I recall seeing, when I was a boy, a book called The Jewish Family Picture Album.

It contained a photographic record of Jews from the nineteenth to the mid-twentieth century. There were pictures of Jews from der heim as well as those in America, the “Goldene Medineh.”

One picture stayed in my mind. It was of a Yid with a long beard who clearly had not found America very golden. He sat ragged and alone in a New York hovel, with just one candle and one Shabbos challah, all he could afford.

He had found that the grinding poverty of the Old World continued in the New. Still, this Jew held on tenaciously to the Shabbos.

I fully expect, as a consequence, the Shabbos Kallah brought him her shalom and her brachos.

One of my closest friends in London is Alan Goldberg. His father was someone I admired and liked very much. He passed away Erev Pesach 2016 at the ripe old age of 96.

Bertie Goldberg and his brother arrived in the U.K. as refugees from Czechoslovakia. London for him and most of the other Jews who found safety there was like the experience of the Jew in New York. It was anything but golden.

Together with many other frum Jews, Bertie found work in factories in and around London — until it came to Shabbos. That’s when they had to explain to their employer that they could not work the next day, and that is when they were fired. This became a weekly routine: a new job that lasted until Friday, and then a search for another factory and another week’s work.

I never asked Bertie if he ever felt that he could not carry on this way, but at every family bar mitzvah I attended, the story was always told about Bertie’s father’s parting words to his sons as they left for freedom, “Blieb ah Yid! Remain a Jew!”
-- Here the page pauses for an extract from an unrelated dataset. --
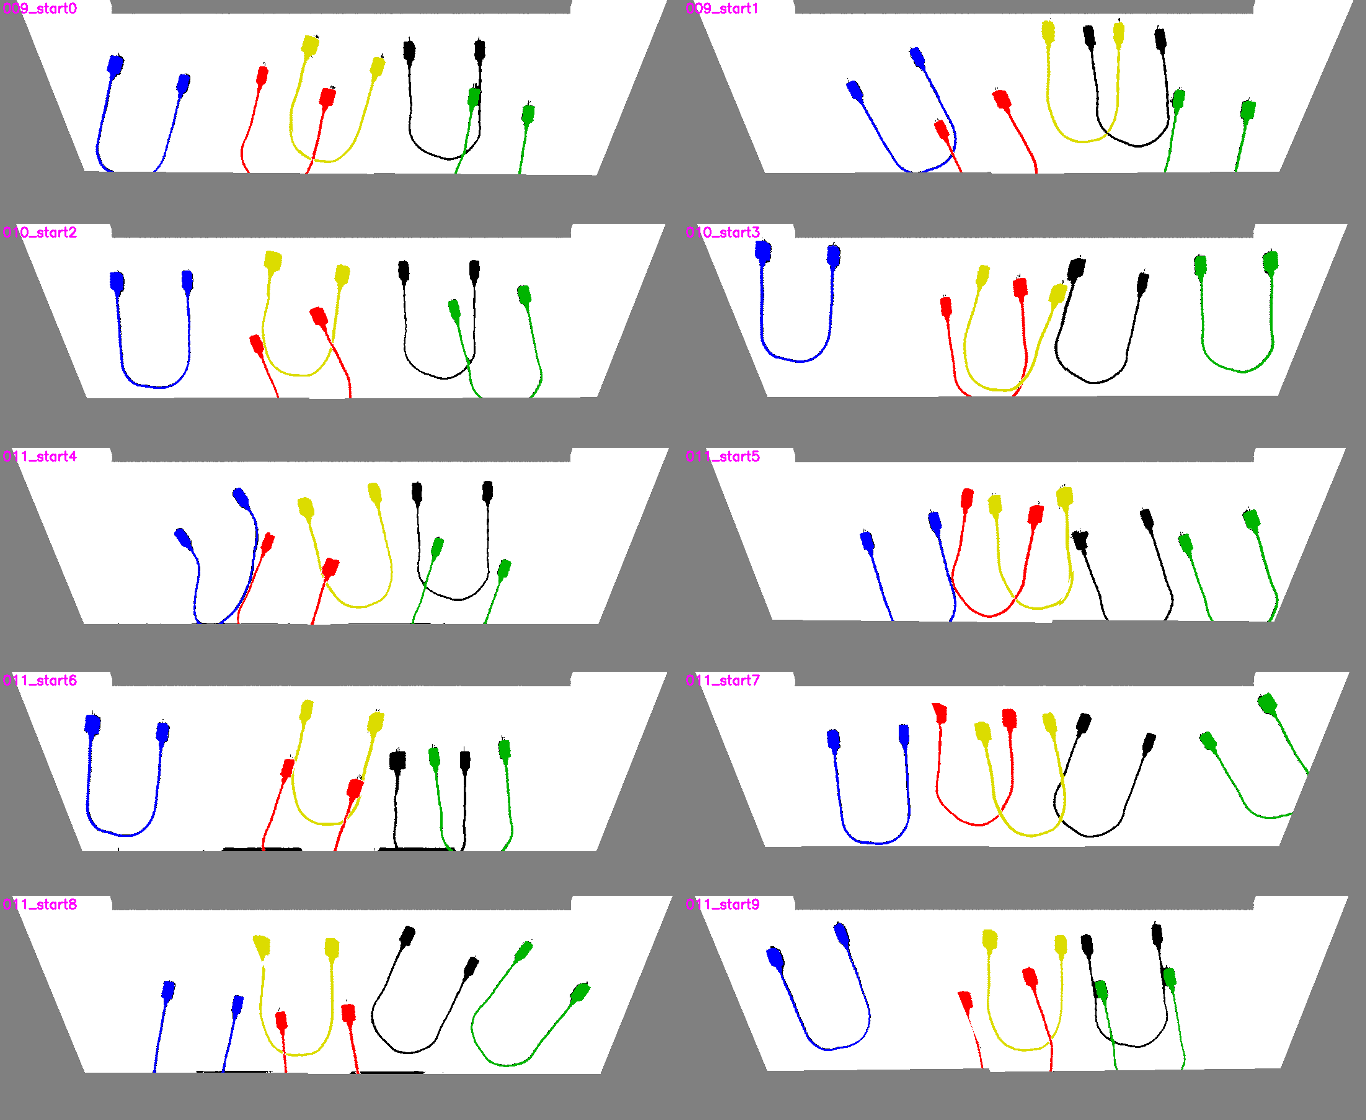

To “blieb ah Yid” is to keep Shabbos and understand that when the Kallah arrives, we don’t try to “tinker” with Shabbos’ message. Ultimately Hashem decides and directs our lives and decides how much of life’s bounties we should receive.

Bertie kept his promise to his father and passed the promise on to his children and their children too. He eventually became very successful and raised a family his father would (and is) rightfully proud of.

Hashem keeps His promise of giving us a taste of Olam Haba when we accept His Torah and guard His mitzvos. The mad scramble and the hectic rules of this world disappear when Shabbos appears. When we stop doing our work, Hashem stops doing His. He is no longer hidden, and Shabbos bestows shalom and a closeness to the Borei Olam, Who is of course the Source of all brachos.